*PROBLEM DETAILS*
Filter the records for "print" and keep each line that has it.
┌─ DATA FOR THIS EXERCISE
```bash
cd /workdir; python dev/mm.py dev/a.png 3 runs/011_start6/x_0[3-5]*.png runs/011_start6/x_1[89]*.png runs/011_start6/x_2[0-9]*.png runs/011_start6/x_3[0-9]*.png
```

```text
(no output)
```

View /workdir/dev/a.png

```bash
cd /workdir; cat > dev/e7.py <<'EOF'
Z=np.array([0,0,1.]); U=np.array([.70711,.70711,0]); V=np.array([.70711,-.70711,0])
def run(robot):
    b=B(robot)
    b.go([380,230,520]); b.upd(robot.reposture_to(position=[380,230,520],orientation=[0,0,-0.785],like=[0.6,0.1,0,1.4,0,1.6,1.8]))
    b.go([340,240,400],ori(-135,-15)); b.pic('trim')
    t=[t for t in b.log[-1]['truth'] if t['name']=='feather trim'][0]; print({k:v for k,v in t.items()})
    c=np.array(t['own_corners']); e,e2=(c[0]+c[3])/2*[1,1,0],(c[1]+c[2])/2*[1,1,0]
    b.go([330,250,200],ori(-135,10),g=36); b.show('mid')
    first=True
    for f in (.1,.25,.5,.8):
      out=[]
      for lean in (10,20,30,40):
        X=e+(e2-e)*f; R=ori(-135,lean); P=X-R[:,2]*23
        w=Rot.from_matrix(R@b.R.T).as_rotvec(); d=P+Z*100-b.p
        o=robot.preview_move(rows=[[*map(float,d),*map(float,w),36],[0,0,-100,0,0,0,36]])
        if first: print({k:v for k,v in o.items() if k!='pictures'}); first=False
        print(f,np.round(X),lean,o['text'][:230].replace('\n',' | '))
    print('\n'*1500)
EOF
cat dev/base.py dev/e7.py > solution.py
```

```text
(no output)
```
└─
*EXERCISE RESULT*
    t=[t for t in b.log[-1]['truth'] if t['name']=='feather trim'][0]; print({k:v for k,v in t.items()})
        if first: print({k:v for k,v in o.items() if k!='pictures'}); first=False
        print(f,np.round(X),lean,o['text'][:230].replace('\n',' | '))
    print('\n'*1500)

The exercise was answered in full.